Mexican Banks Should Look to Collaboration to Remain Competitive
STORY INLINE POST
Since the onset of the pandemic, Mexican consumers have embraced digital financial services at an accelerated pace. ACI Worldwide Research finds that Mexico was one of the fastest adopters of mobile wallet transactions in 2020, growing by more than 40 percent and ranking 10th worldwide. Additionally, Capgemini found that internet banking and direct transfers became the preferred payment method for 68 percent of Mexicans during the health crisis. These trends reveal that Mexico, historically cash-reliant, is transitioning into the world of digital-first financial services and experiences, addressing an increasing demand in the market. To keep up, incumbents must partner with challengers to provide a robust breadth of innovative services that enrich the digital economy for all.
Fintech’s Essential Role
As more consumers adopt digital financial services in Mexico, the broader expectation for innovative digital financial services increases and expands to the B2B arena as well; half of banking consumers transact with neobanks to take advantage of features such as 24/7 customer service, contactless payments, digital wallets, and P2P payments. This increasing expectation is being met by Mexican fintechs: Q1 of this year saw fintech funding reach an all-time high of $1.29 billion and Latam Fintech Hub found investors are chiefly focused in the sector, demonstrating the country’s desire for a digital-forward approach to finance. With this amount of capital bolstering these challengers, Mexico’s financial infrastructure is beginning to shift radically.
So, how can banks and financial institutions compete rapidly and without overhauling their entire infrastructure? Collaboration is the key.
Build, don’t tear down: Many banks and incumbents have proprietary legacy systems at their core, which are unable to support the digital-first strategies and products that challengers can. In order to do so, many players have chosen to overhaul their existing systems in favor of new technology, spending millions of dollars and months or years to complete.

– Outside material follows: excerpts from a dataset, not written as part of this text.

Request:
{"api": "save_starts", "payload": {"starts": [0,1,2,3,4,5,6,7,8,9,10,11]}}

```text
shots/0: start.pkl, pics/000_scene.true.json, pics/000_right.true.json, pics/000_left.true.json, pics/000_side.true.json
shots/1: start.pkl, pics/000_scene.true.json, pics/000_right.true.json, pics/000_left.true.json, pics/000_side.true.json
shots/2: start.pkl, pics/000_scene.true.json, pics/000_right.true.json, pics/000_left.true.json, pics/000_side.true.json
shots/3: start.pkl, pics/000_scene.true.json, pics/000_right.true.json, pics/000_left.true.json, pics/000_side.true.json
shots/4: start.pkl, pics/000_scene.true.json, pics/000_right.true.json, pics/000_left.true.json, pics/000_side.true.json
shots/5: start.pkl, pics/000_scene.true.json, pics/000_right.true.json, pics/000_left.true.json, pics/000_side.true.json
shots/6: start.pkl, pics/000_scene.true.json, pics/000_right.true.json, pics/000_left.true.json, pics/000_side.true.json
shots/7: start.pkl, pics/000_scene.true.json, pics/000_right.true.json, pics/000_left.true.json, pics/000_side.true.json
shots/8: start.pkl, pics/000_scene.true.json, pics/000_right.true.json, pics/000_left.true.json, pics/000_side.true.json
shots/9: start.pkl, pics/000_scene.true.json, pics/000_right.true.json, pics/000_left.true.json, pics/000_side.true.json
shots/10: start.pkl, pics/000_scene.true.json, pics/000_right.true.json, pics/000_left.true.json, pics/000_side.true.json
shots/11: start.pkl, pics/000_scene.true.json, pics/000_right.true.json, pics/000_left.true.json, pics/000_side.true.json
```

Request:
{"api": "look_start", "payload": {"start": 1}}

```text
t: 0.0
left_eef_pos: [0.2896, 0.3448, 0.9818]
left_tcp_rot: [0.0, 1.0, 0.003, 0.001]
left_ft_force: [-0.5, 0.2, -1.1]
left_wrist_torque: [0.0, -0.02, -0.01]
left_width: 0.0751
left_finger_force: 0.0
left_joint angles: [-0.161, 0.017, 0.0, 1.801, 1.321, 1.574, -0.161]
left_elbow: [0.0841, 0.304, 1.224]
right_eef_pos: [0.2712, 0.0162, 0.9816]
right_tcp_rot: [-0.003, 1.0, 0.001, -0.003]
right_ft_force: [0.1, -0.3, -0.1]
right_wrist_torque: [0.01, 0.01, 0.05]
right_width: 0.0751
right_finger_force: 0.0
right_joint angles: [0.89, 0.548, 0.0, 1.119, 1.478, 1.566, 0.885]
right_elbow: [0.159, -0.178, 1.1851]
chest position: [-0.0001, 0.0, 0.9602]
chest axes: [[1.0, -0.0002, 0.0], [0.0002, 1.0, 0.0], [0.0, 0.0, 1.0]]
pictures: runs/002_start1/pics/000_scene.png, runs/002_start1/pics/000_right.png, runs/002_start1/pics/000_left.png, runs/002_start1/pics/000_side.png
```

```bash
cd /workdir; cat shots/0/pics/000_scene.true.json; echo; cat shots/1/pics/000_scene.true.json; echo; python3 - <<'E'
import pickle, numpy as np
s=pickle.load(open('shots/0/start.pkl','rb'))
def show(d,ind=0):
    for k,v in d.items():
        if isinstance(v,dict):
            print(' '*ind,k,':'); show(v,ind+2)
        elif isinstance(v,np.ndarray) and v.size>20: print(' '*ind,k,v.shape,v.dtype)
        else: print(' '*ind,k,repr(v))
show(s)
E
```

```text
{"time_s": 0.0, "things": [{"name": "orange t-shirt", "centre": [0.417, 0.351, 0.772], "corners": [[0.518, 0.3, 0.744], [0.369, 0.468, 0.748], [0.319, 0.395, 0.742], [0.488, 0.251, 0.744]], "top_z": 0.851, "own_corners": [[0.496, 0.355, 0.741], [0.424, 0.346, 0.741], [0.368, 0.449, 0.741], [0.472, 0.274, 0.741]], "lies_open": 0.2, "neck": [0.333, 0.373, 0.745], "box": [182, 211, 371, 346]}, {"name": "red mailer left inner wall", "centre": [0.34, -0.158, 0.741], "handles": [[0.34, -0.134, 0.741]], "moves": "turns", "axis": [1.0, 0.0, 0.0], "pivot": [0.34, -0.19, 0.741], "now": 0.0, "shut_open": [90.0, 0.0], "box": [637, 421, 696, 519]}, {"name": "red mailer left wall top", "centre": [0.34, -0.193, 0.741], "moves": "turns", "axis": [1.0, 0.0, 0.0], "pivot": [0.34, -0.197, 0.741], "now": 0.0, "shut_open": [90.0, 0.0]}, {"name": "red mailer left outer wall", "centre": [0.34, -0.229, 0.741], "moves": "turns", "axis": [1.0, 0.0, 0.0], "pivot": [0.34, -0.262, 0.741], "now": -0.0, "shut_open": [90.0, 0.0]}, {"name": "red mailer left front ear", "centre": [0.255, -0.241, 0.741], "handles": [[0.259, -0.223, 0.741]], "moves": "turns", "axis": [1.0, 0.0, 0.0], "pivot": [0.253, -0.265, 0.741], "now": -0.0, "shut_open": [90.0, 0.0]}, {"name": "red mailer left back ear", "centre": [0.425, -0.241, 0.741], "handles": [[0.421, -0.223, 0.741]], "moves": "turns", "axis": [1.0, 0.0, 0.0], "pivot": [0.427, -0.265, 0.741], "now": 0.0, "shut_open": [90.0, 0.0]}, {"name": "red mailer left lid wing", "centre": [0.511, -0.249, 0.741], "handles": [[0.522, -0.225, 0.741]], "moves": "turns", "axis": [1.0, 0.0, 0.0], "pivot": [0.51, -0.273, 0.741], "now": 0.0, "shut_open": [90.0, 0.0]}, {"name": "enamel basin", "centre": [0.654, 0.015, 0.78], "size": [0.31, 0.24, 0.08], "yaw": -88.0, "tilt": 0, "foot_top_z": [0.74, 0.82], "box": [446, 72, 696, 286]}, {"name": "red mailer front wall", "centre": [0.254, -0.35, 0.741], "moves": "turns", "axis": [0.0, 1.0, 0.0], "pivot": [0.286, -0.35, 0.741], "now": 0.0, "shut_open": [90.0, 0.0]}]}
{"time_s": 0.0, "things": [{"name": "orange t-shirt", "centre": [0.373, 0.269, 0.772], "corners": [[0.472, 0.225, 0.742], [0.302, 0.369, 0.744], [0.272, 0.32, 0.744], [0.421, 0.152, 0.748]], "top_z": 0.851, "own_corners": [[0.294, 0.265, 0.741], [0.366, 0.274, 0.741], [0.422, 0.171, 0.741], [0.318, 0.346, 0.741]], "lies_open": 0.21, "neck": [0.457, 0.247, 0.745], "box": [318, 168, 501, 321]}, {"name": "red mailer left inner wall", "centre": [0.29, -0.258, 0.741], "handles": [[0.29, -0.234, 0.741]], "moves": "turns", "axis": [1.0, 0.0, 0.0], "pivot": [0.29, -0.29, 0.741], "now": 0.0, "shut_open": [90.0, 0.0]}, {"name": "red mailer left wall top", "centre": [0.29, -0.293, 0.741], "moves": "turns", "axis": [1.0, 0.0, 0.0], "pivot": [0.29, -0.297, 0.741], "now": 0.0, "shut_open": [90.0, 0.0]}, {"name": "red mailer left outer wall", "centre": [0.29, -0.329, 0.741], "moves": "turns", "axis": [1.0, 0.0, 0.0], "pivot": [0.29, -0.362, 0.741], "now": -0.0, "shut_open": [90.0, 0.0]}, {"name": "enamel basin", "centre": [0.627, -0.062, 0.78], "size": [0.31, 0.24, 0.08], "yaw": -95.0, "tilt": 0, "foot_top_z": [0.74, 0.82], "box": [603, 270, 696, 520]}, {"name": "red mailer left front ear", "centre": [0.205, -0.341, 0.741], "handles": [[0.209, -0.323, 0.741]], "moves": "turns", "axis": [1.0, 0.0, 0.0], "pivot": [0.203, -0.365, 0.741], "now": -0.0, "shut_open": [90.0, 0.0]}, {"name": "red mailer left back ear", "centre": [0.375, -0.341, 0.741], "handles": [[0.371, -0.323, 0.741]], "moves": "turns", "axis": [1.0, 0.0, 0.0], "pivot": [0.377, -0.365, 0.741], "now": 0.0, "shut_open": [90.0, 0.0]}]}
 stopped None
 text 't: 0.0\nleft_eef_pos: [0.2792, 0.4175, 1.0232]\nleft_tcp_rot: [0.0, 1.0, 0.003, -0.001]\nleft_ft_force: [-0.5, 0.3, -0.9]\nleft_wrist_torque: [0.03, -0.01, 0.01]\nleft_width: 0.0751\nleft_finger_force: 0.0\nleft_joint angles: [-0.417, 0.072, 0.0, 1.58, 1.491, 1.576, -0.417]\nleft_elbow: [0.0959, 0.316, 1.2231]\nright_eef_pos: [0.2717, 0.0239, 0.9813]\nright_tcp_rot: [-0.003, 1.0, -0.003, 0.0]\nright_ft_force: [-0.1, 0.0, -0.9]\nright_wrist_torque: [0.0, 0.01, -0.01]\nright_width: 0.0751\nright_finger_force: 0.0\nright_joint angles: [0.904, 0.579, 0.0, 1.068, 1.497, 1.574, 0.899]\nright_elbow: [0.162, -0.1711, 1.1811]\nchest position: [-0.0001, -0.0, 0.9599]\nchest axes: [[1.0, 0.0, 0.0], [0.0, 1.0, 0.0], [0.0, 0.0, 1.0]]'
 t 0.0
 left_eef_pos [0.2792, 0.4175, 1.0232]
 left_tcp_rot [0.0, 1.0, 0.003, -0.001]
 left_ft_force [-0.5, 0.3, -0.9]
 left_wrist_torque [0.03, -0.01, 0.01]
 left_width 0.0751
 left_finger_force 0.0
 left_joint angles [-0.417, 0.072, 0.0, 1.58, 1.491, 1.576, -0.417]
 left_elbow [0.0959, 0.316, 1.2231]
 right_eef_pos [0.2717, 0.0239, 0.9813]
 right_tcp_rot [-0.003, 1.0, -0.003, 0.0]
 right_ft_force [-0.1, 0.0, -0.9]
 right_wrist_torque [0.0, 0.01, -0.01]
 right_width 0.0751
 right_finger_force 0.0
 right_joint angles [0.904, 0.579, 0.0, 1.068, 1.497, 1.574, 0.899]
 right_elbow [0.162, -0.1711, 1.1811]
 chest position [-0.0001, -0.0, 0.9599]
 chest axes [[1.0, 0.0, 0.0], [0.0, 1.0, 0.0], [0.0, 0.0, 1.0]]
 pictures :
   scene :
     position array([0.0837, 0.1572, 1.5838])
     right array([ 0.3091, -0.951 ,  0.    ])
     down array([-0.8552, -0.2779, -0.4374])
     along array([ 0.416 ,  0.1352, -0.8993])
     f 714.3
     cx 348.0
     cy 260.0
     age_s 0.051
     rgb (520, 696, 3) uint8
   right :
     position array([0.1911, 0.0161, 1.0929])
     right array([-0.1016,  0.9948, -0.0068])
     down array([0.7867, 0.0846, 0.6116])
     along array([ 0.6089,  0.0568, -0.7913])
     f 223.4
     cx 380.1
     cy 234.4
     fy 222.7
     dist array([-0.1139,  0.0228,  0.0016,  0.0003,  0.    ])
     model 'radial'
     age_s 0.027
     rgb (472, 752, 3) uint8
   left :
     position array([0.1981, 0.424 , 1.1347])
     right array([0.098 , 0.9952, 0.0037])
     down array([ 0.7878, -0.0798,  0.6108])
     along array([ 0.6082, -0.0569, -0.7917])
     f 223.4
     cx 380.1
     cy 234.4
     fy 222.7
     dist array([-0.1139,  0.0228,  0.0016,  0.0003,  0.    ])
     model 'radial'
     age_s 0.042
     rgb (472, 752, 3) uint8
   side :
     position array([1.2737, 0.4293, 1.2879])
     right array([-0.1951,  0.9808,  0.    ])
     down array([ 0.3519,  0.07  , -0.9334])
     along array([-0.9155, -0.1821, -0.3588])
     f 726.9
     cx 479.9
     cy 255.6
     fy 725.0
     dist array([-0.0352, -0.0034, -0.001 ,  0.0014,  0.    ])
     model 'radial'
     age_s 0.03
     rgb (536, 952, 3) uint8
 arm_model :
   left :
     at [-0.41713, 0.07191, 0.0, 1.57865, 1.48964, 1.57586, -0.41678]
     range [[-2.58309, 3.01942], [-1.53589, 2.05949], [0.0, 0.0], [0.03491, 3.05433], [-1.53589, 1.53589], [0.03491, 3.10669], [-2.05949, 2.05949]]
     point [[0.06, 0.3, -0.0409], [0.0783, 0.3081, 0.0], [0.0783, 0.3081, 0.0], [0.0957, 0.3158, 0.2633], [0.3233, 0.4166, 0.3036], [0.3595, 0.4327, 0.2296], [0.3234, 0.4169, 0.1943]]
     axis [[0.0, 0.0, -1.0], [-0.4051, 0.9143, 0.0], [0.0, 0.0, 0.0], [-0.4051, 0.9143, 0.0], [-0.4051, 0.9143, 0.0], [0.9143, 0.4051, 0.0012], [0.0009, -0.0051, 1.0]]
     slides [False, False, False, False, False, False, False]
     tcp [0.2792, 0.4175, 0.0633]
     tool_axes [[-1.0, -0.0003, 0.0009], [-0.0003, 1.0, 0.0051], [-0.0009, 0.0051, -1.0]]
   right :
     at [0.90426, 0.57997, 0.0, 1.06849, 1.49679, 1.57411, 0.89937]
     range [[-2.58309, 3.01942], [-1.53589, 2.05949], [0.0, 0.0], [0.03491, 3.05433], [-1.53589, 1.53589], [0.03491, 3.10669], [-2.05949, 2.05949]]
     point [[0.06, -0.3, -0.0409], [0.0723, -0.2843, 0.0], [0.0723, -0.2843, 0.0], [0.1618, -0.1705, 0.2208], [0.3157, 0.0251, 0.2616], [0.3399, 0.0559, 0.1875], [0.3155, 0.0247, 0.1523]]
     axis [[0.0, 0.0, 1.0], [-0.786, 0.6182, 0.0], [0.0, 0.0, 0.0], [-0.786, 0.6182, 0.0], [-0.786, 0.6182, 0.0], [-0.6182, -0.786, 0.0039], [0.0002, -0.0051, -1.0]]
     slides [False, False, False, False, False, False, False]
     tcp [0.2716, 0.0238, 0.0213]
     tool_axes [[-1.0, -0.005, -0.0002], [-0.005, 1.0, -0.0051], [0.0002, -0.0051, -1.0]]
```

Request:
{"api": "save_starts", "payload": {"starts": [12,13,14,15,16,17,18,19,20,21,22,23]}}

But there is an alternative. Many financial institutions are increasingly moving away from the traditional mindset of building, owning and controlling the bulk of tech capabilities and partnering with tech enablers and BaaS companies – fintechs that utilize a wrap-and-digitalize approach, which envelope existing infrastructure with increasingly open and flexible digital capabilities.
This approach enables these institutions to enhance traditional tech stacks as needed, providing single-product offerings or a range of value-added services immediately or gradually. Partnering with fintechs empowers banks to offer in-demand digital-first experiences without rebuilding their whole systems.
Cut costs, and time: Fintech partnership can save banks time and money, allowing them to go to market with new products quickly to satisfy consumer demand. Furthermore, it helps with the reality of an increasingly limited talent pool, and the difficulty of building specialized in-house teams. Wrap-and-digitize approaches can cut down modernization budgets by millions and sometimes years. Beyond technical infrastructure, many banks are not equipped with the expertise to be successful in the digital finance ecosystem. The right fintech partner has done it before and can advise on strategy and execute product expansion without internal reorganization and reallocation, offering incumbents the space to focus on their core businesses. With the resources saved through this relationship model, banks ultimately are in more favorable positions to scale.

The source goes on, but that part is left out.